Cardinal had seen many ice storms but never one like this. On Monday he drove into town with absurd slowness. The city around him had been transformed into a gigantic chandelier.

He got to work—late, of course—and found that the storm had sealed the Algonquin Bay police station not just in a carapace of ice but into a kind of muffled peace. Several people failed to show up for duty, as did the entire construction crew, and a pleasant quiet hung over the place.

Somewhere someone was whistling—probably Chouinard—and Nancy Newcombe, in charge of the evidence room, was admonishing someone to fill in the date (legibly, thank you very much) beside his or her signature. At the desk next to Cardinal, Delorme was murmuring into the phone. It was amazing to Cardinal how quietly Delorme could conduct business. It always sounded as if she were imparting secrets to a lover, but she was invariably just doing the footwork like everyone else.

Power had been restored to Airport Hill and Cunningham Road—Cardinal had made sure, first thing. But he had resisted the impulse to drive up there and check on his father. Catherine would call Stan from home; he wouldn’t resent hearing from her. Coming home had brought Cardinal a curious kind of tranquility—transient, he knew—but he savoured it as he sat in the early morning silence.

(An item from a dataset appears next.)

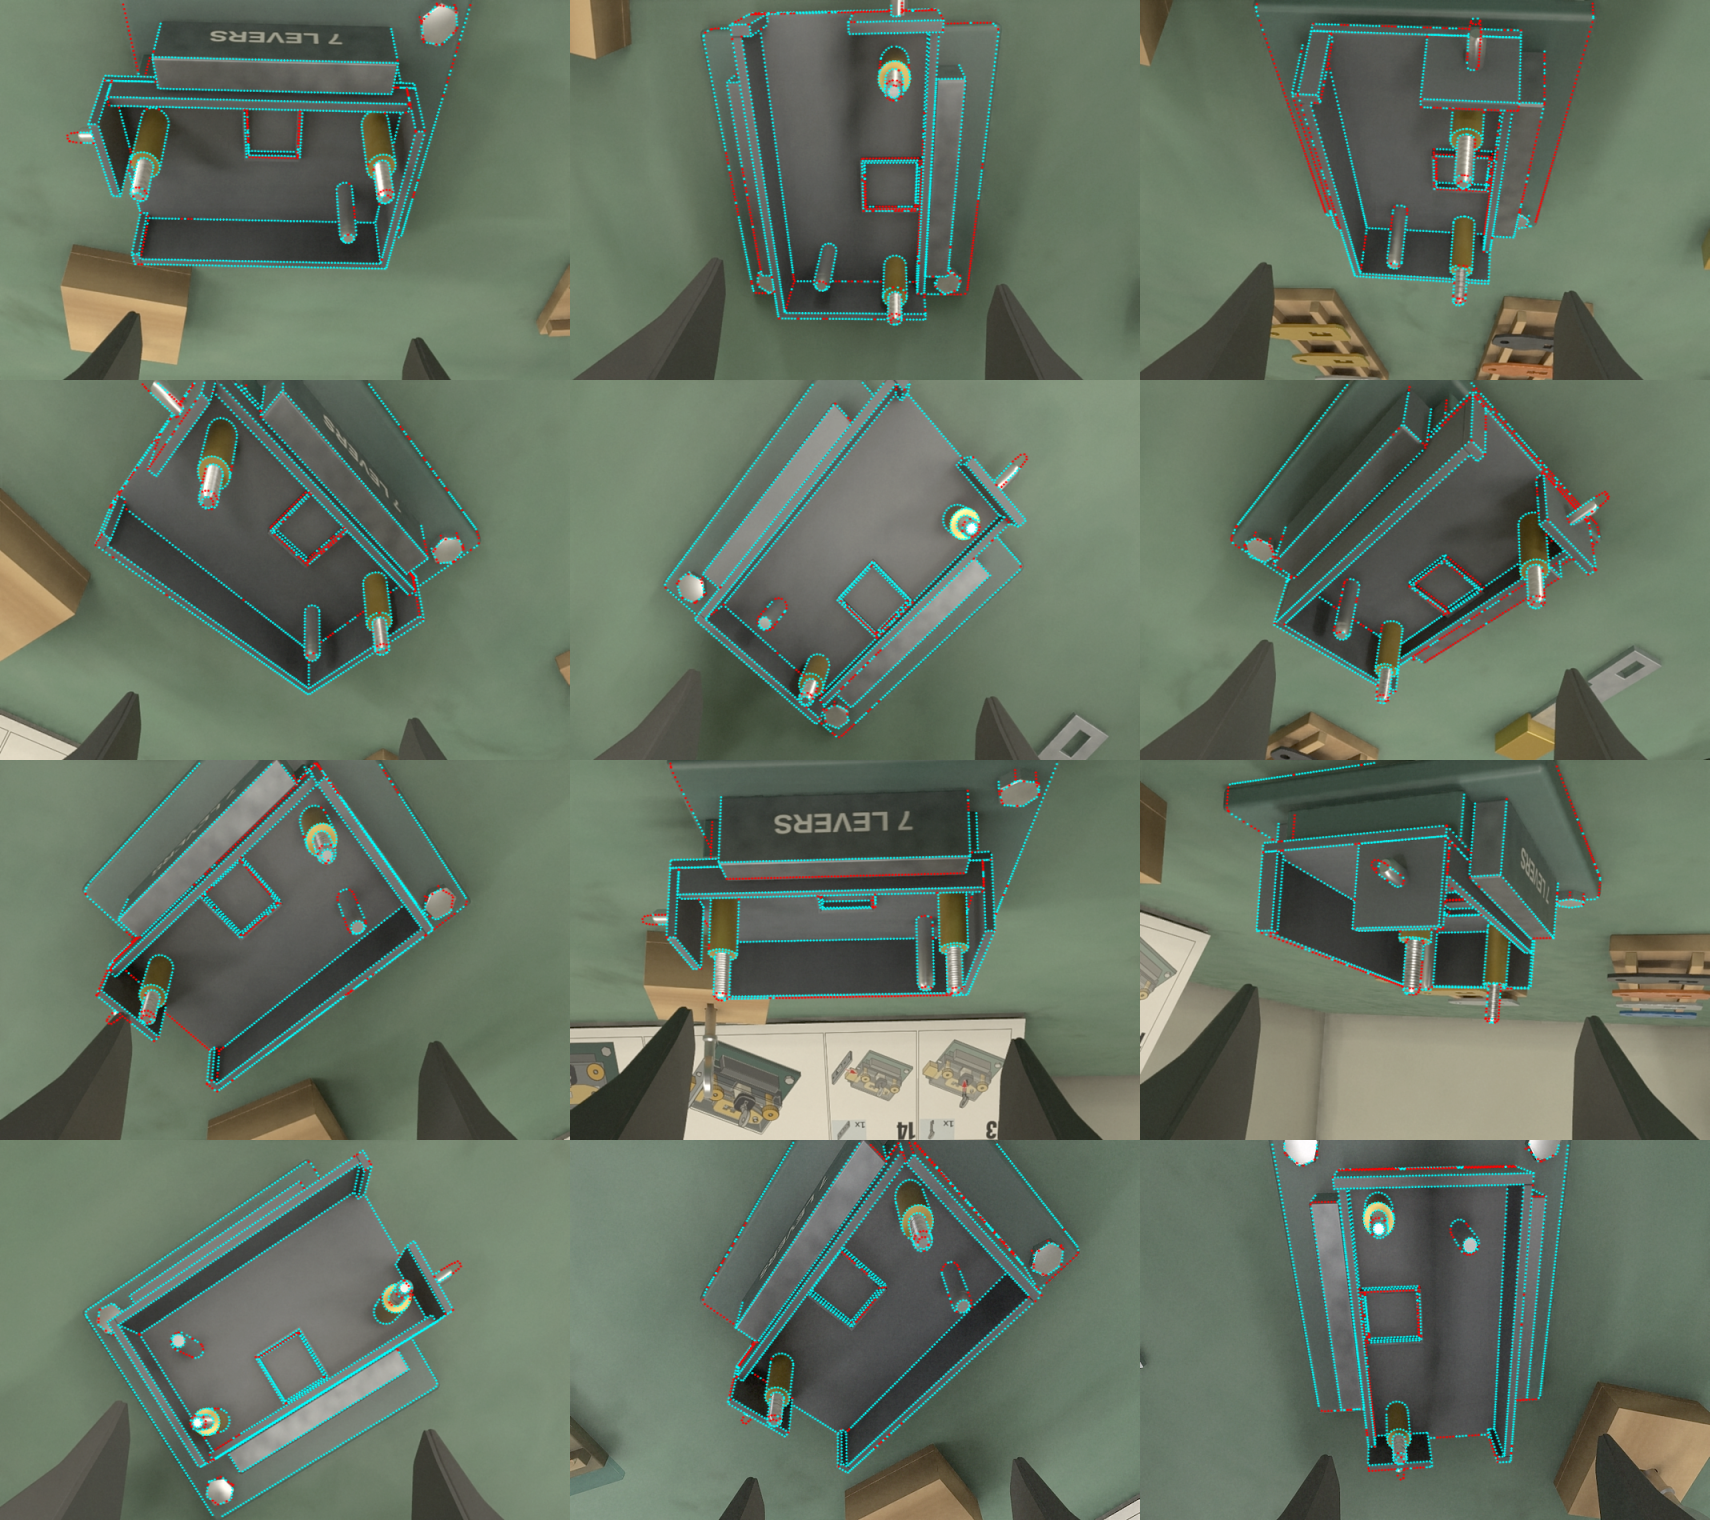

That silence was blown into tiny pieces by a voice suddenly booming out from the front counter. “Disgusting! Who ordered up this ridiculous weather? I go away for two weeks and the entire city falls apart.” This delivered at ten on the volume knob, in the window-rattling voice of Detective Ian McLeod, Cardinal’s sometime partner, elder colleague and paranoid pain in the ass.

McLeod was in his late fifties, a solid, foul-mouthed, barrel-shaped knot of muscle topped with a short frizz of greying red hair. Lately, and for reasons known only to himself, McLeod had taken to calling his colleagues Doctor. Cardinal found it faintly irritating, but most things about McLeod were irritating.

“Dr. Cardinal is doing rounds, I see. Or are you performing surgery today—extracting confessions from some hopelessly comatose criminal?”

“I wish. How was Florida?”

“Florida was wonderful. Lots of sunshine. The sun down there actually gives off some heat! Great food! But the place is crawling with Cubans and geezers. I’m telling you, coming back here, it feels fabulous to look around and see people walking unassisted—trying to, anyway. Half the Sunshine State is over eighty and the other half doesn’t speak English.”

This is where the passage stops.